The Jane Doe plaintiff met Epstein in Russia in 2011, according to the suit. He provided housing to her, arranged travel via his private aircraft to transport her between New York and his private island in the U.S. Virgin Islands, and promised to fund her education and career, the suit states. 

"From 2011 through 2019, Epstein sexually abused Jane Doe on at least 100 occasions, including but not limited to, forcibly touching her, forcibly raping her, and forcing her to engage in sexual acts with other women for his own depraved sexual gratification," the lawsuit states. "From 2011 through 2019, Jane Doe was paid repeatedly by Jeffrey Epstein in furtherance of his sex trafficking operation."

The lawsuit goes on to allege that Epstein used "means of force, threats of force, fraud, coercion, abuse of process, and a combination of such means to cause Jane Doe to engage in commercial sex acts."

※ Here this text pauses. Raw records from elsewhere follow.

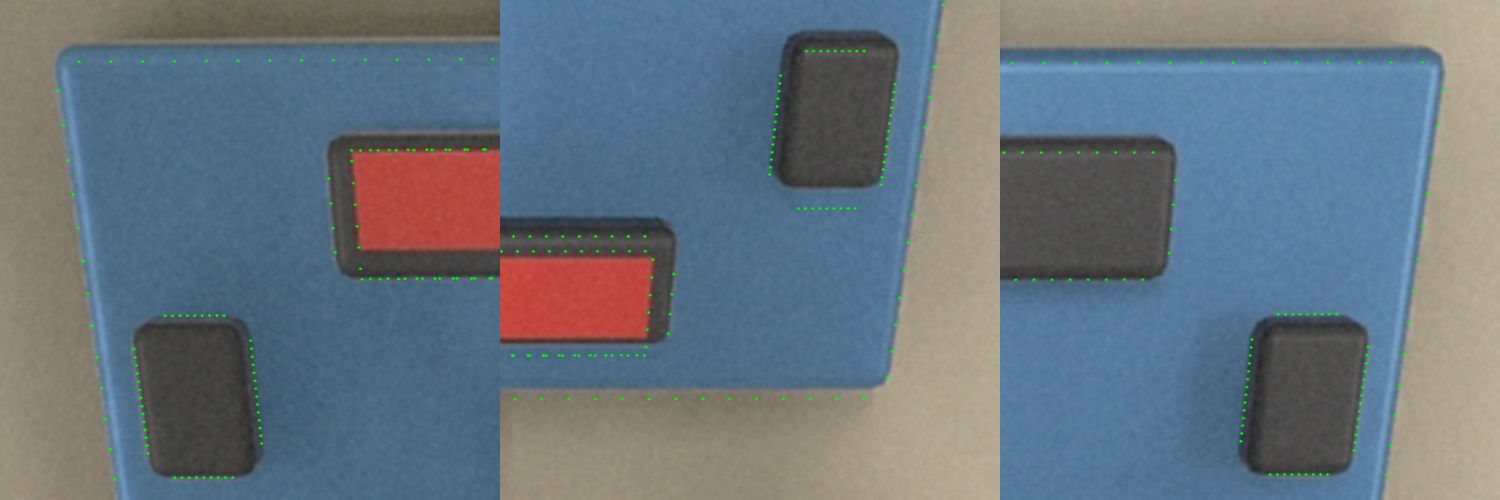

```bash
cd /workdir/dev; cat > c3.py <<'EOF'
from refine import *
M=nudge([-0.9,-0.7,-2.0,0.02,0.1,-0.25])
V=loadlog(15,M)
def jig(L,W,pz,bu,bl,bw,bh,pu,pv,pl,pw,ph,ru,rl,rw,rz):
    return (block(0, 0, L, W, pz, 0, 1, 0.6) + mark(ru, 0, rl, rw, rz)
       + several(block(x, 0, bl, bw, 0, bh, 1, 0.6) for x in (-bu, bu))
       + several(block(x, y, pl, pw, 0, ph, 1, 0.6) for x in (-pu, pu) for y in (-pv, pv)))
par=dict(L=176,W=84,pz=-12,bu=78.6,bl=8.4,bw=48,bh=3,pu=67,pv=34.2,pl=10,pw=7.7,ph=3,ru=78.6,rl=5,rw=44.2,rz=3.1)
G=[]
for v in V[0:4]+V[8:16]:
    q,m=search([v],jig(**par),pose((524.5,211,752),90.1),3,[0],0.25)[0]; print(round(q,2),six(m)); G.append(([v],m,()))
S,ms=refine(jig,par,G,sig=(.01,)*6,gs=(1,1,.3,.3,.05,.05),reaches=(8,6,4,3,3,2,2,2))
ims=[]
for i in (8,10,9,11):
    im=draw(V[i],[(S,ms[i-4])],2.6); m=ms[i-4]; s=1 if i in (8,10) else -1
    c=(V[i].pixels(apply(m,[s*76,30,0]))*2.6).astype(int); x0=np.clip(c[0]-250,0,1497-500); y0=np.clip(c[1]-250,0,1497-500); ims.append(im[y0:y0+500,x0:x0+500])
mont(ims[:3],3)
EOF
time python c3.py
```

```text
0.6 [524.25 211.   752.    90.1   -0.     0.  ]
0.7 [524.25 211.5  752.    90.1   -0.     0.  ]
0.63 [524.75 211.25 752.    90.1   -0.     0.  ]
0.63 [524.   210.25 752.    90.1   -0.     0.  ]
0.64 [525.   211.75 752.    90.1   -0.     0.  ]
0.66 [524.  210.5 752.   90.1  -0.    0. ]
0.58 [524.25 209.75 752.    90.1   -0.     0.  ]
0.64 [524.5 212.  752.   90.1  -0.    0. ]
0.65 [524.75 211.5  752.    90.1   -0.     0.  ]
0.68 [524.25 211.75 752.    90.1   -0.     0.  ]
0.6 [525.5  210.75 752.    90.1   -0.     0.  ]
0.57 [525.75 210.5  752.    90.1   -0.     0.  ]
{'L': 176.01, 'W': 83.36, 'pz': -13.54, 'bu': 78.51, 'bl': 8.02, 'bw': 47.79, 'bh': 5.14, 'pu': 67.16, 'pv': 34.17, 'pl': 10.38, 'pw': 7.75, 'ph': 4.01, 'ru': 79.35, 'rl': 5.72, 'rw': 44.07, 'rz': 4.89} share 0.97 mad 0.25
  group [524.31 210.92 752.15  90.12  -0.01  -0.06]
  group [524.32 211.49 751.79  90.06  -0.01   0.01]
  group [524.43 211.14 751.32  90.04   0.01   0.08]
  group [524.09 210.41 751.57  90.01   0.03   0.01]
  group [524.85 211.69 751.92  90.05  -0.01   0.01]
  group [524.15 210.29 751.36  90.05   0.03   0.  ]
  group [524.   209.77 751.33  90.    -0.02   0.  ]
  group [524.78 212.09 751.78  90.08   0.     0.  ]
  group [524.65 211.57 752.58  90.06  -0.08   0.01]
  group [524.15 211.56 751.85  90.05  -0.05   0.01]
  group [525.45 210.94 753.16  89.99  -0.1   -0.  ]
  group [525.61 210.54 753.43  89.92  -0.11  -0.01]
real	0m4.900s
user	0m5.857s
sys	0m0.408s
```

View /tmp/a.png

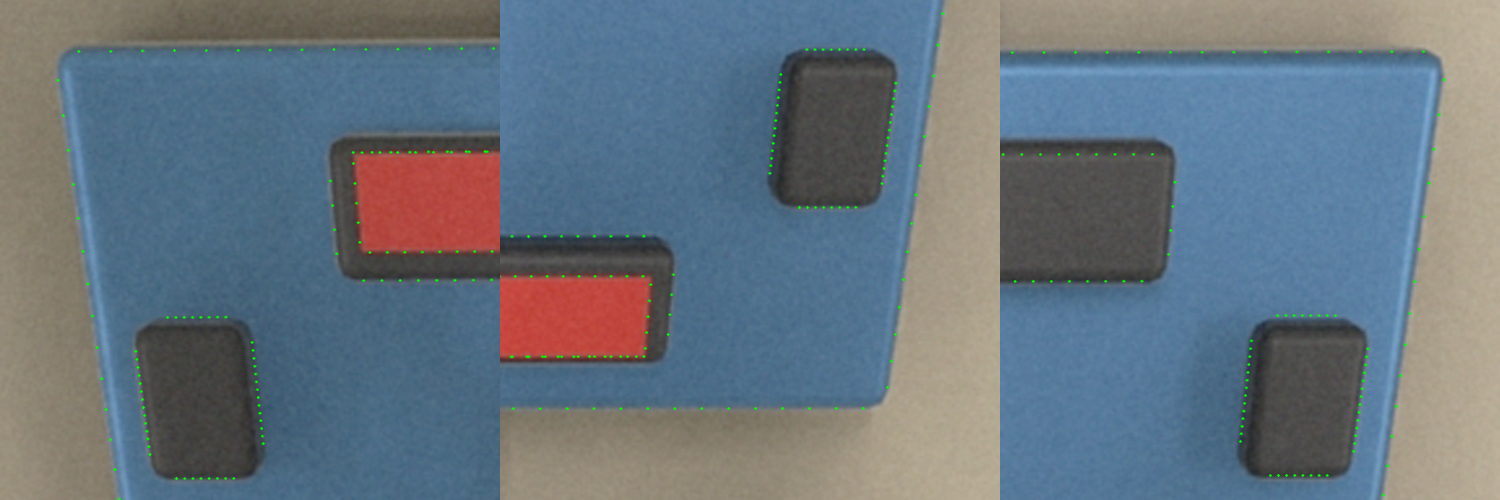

The suit also charges that Epstein and his co-conspirators "continued to coerce Jane Doe in various ways, including by holding control over her immigration status over her head, until her ultimate escape when Jeffrey Epstein died."

The suit seeks compensatory, punitive, and exemplary damages for violations of the federal Trafficking Victims Protection Act and New York City's Gender-Motivated Violence Protection Act.

"FirstBank cared about one thing — profit — and showed absolute loyalty to Epstein, including a willingness to violate banking laws, ignore multiple red flags of criminality, and participate directly in sex trafficking to enable Epstein to fulfill his abusive sexual appetite at the expense of countless vulnerable young women," the suit states.